Kurzajki to popularna nazwa wirusowej brodawki – z łaciny verruca. Za ich powstawanie odpowiedzialny jest wirus HPV, czyli Human Papilloma Virus. Pojawiają się one w różnych miejscach, czasem bardzo niespodziewanie i, co ciekawe, równie nieoczekiwanie mogą zniknąć. Kurzajki oprócz tego, że bardzo szpecą to na dodatek bywają bardzo bolesne, zwłaszcza w miejscach narażonych na ich ciągłe drażnienie – ocieranie czy uciskanie. Ponadto są one trudne do zwalczenia.
Czym jest kurzajka?
Kurzajka to najczęściej niebolesna, grudkowata, szorstka narośl o kolorze szarobrunatnym, zmiana skórna, która występuje przede wszystkim na dłoniach i stopach, choć niektóre ich rodzaje mogą pojawiać się w różnych miejscach na powierzchni całego ciała.
Przyczyny powstawania kurzajek
Powodów powstawania kurzajek może tak naprawdę być kilka.

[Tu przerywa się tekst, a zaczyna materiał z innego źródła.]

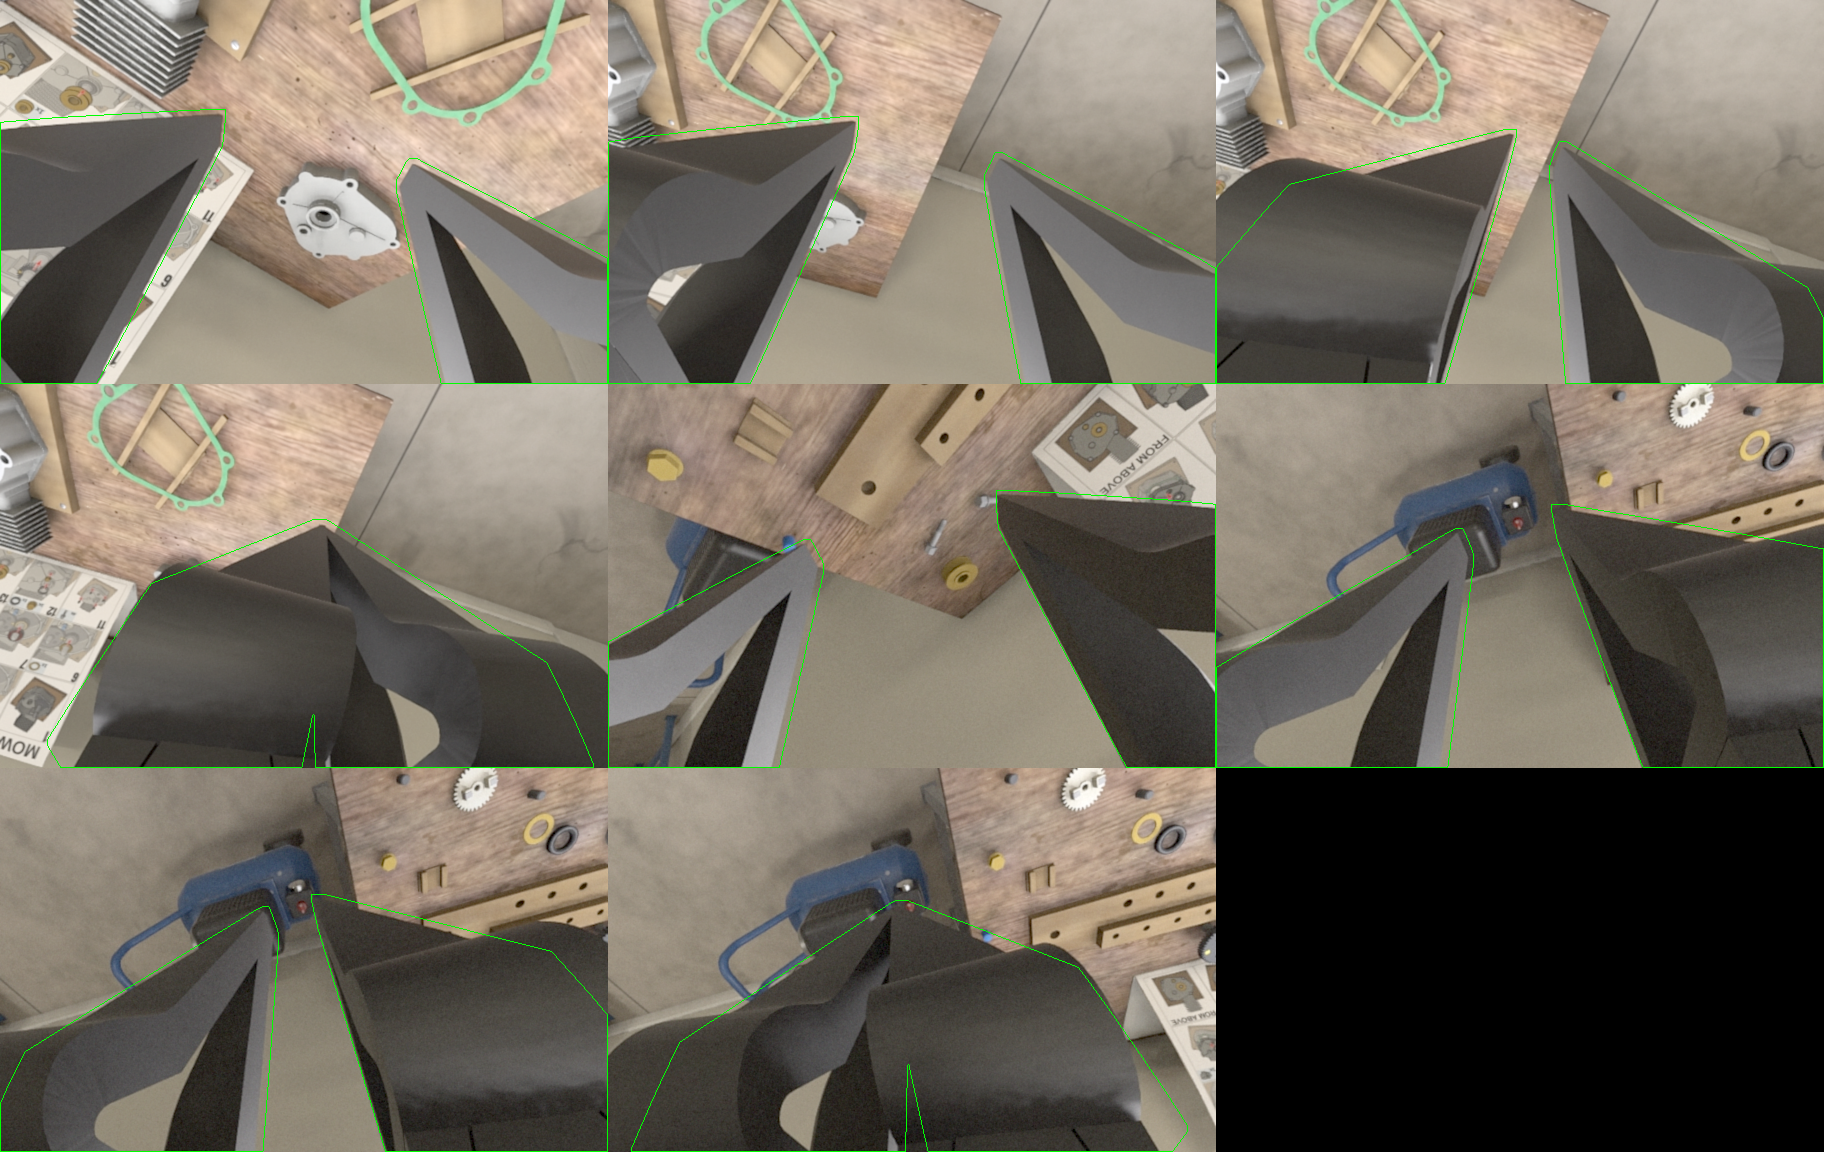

Głównym ich sprawcą jest wspomniany już wcześniej wirus brodawczaka ludzkiego (HPV). Przyczynić się jednak do ich pojawiania mogą: obniżona odporność organizmu, przemęczenie, przepracowanie, długotrwały stres, a nawet nieprawidłowa dieta. Brodawką można się także zarazić – zarówno od członka rodziny (np. używając tego samego ręcznika do rąk), jak i kogoś obcego – podając mu rękę przy powitaniu, odwiedzając basen, prysznic, saunę, czy przebywając w przebieralni, nosząc obuwie osoby zarażonej. Niemałe znaczenie ma także nasza obniżona odporność organizmu.
Rodzaje kurzajek
Problem kurzajek dotyka blisko około 7%-10% populacji. Wirus ma wiele objawów, dlatego każdy sprawia, że na naszym ciele pojawia się inny rodzaj brodawki. Ustalono, że istnieje aż 77 odmian tego wirusa. Wyróżnić możemy kurzajki zwykłe, występujące najczęściej i będące najpowszechniejszymi, pojawiające się najczęściej na dłoniach. Rzadko kiedy przekraczają one 1cm średnicy. Mają formę grudek i są zwykle w kolorze skóry. Wyróżniamy też kurzajki płaskie, które od zwykłych różnią się nie tylko płaską postacią, lecz także ciemniejszym kolorem. Najczęściej pojawiają się na dłoniach i twarzy osób młodych. Rozróżniamy też kurzajki przejściowe, stanowiące pośrednią formę między tymi zwykłymi a płaskimi. Mają większe rozmiary niż kurzajki zwykłe i mogą występować w skupiskach oraz przyjmować formy głębokie. Nieleczone kurzajki stóp mogą nie tylko być bolesne, lecz także nawet utrudniać chodzenie. Ponadto wyróżniamy brodawki płciowe, zwane kłykcinami kończystymi – przenoszone drogą płciową.
Metody usuwania kurzajek
Jak już sobie powiedzieliśmy, kurzajki nie tylko szpecą, lecz także bywają bolesne. Dlatego większość z nas, prędzej czy później pragnie się ich pozbyć. Są na to różne sposoby, zarówno te domowe, jak i specjalistyczne. Zazwyczaj walkę rozpoczynamy od tych pierwszych. Wówczas sięgamy po mniszek lekarski, a właściwie sok z niego wyciśnięty i smarujemy nim kurzajkę, a następnie zalepiamy plastrem i czynność tę powtarzamy co kilka godzin. Innym, powszechnym domowym sposobem pozbycia się brodawek jest cytryna z octem. Należy ją drobno pokroić, namoczyć w occie przez kilka godzin, a następnie przyłożyć do brodawki i przykleić plastr na kilka godzin. Kiedy domowe sposoby zawiodą, warto sięgnąć po farmaceutyki – maści, żele czy płyny do smarowania, zawierające substancje keratolityczne i antyproliferacyjne, a wśród nich głównie kwas salicylowy, mocznik i kwas mlekowy. Należy przy tym być ostrożnym, by podczas smarowanie brodawki, nie uszkodzić zdrowej skóry. Decydując się na tę metodę leczenia kurzajek, należy też uzbroić się w cierpliwość – cały proces może potrwać od 6-8 tygodni. Jak mówią specjaliści z Satin – bywa jednak, że i te metody nie pomagają lub nie chcemy na efekty czkać tak długo, wówczas należy udać się do gabinetu dermatologicznego i tam specjalista zaproponuje i wybierze najlepszą metodę – mechaniczną, zabieg laserem, zamrażania kurzajek ciekłym azotem czy łyżeczkowanie.